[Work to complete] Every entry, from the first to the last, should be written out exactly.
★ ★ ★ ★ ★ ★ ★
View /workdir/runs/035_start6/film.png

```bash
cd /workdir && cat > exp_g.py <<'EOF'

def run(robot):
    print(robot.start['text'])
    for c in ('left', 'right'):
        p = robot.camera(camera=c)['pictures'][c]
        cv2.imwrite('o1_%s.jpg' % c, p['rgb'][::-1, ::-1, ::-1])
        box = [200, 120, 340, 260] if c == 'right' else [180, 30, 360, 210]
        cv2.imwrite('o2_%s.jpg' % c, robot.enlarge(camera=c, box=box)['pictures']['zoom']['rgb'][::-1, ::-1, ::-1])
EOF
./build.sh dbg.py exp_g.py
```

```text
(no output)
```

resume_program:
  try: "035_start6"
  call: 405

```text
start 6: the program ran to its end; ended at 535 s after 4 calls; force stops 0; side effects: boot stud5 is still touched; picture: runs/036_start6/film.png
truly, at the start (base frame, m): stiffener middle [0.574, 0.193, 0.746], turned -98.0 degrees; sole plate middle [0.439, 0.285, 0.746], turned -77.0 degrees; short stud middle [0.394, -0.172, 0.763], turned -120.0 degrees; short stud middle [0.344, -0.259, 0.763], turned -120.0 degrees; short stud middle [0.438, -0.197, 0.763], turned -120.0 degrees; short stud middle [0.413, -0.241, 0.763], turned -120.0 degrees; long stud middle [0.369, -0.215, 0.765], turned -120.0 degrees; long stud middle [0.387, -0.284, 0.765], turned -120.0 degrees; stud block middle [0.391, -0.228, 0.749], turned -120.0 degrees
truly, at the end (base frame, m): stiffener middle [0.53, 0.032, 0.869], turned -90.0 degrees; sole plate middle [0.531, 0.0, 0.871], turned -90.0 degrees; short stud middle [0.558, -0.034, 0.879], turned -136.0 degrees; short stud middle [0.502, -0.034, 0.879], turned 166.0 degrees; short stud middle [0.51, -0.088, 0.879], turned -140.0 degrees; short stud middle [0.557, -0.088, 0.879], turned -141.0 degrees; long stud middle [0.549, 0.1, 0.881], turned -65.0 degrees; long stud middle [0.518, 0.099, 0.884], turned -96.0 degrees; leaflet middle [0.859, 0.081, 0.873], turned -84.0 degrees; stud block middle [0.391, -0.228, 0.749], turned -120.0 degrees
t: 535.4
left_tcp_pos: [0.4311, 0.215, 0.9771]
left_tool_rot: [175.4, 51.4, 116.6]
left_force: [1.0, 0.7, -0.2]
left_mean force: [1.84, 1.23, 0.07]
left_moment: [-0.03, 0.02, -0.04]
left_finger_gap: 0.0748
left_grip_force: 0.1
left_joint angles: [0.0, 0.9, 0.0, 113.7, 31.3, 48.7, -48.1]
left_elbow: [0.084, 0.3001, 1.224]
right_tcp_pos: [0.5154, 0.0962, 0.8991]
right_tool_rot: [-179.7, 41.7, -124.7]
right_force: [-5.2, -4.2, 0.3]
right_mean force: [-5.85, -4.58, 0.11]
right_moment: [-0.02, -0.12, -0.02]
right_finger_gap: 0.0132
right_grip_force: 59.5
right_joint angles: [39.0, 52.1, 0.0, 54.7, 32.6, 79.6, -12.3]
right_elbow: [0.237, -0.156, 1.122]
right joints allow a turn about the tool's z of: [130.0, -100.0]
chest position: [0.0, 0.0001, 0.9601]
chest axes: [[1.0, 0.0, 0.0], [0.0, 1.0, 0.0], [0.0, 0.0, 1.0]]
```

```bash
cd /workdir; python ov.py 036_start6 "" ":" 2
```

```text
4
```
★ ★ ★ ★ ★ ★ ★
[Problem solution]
View /workdir/runs/035_start6/film.png

```bash
cd /workdir && cat > exp_g.py <<'EOF'

def run(robot):
    print(robot.start['text'])
    for c in ('left', 'right'):
        p = robot.camera(camera=c)['pictures'][c]
        cv2.imwrite('o1_%s.jpg' % c, p['rgb'][::-1, ::-1, ::-1])
        box = [200, 120, 340, 260] if c == 'right' else [180, 30, 360, 210]
        cv2.imwrite('o2_%s.jpg' % c, robot.enlarge(camera=c, box=box)['pictures']['zoom']['rgb'][::-1, ::-1, ::-1])
EOF
./build.sh dbg.py exp_g.py
```

```text
(no output)
```

resume_program:
  try: "035_start6"
  call: 405

```text
start 6: the program ran to its end; ended at 535 s after 4 calls; force stops 0; side effects: boot stud5 is still touched; picture: runs/036_start6/film.png
truly, at the start (base frame, m): stiffener middle [0.574, 0.193, 0.746], turned -98.0 degrees; sole plate middle [0.439, 0.285, 0.746], turned -77.0 degrees; short stud middle [0.394, -0.172, 0.763], turned -120.0 degrees; short stud middle [0.344, -0.259, 0.763], turned -120.0 degrees; short stud middle [0.438, -0.197, 0.763], turned -120.0 degrees; short stud middle [0.413, -0.241, 0.763], turned -120.0 degrees; long stud middle [0.369, -0.215, 0.765], turned -120.0 degrees; long stud middle [0.387, -0.284, 0.765], turned -120.0 degrees; stud block middle [0.391, -0.228, 0.749], turned -120.0 degrees
truly, at the end (base frame, m): stiffener middle [0.53, 0.032, 0.869], turned -90.0 degrees; sole plate middle [0.531, 0.0, 0.871], turned -90.0 degrees; short stud middle [0.558, -0.034, 0.879], turned -136.0 degrees; short stud middle [0.502, -0.034, 0.879], turned 166.0 degrees; short stud middle [0.51, -0.088, 0.879], turned -140.0 degrees; short stud middle [0.557, -0.088, 0.879], turned -141.0 degrees; long stud middle [0.549, 0.1, 0.881], turned -65.0 degrees; long stud middle [0.518, 0.099, 0.884], turned -96.0 degrees; leaflet middle [0.859, 0.081, 0.873], turned -84.0 degrees; stud block middle [0.391, -0.228, 0.749], turned -120.0 degrees
t: 535.4
left_tcp_pos: [0.4311, 0.215, 0.9771]
left_tool_rot: [175.4, 51.4, 116.6]
left_force: [1.0, 0.7, -0.2]
left_mean force: [1.84, 1.23, 0.07]
left_moment: [-0.03, 0.02, -0.04]
left_finger_gap: 0.0748
left_grip_force: 0.1
left_joint angles: [0.0, 0.9, 0.0, 113.7, 31.3, 48.7, -48.1]
left_elbow: [0.084, 0.3001, 1.224]
right_tcp_pos: [0.5154, 0.0962, 0.8991]
right_tool_rot: [-179.7, 41.7, -124.7]
right_force: [-5.2, -4.2, 0.3]
right_mean force: [-5.85, -4.58, 0.11]
right_moment: [-0.02, -0.12, -0.02]
right_finger_gap: 0.0132
right_grip_force: 59.5
right_joint angles: [39.0, 52.1, 0.0, 54.7, 32.6, 79.6, -12.3]
right_elbow: [0.237, -0.156, 1.122]
right joints allow a turn about the tool's z of: [130.0, -100.0]
chest position: [0.0, 0.0001, 0.9601]
chest axes: [[1.0, 0.0, 0.0], [0.0, 1.0, 0.0], [0.0, 0.0, 1.0]]
```

```bash
cd /workdir; python ov.py 036_start6 "" ":" 2
```

```text
4
```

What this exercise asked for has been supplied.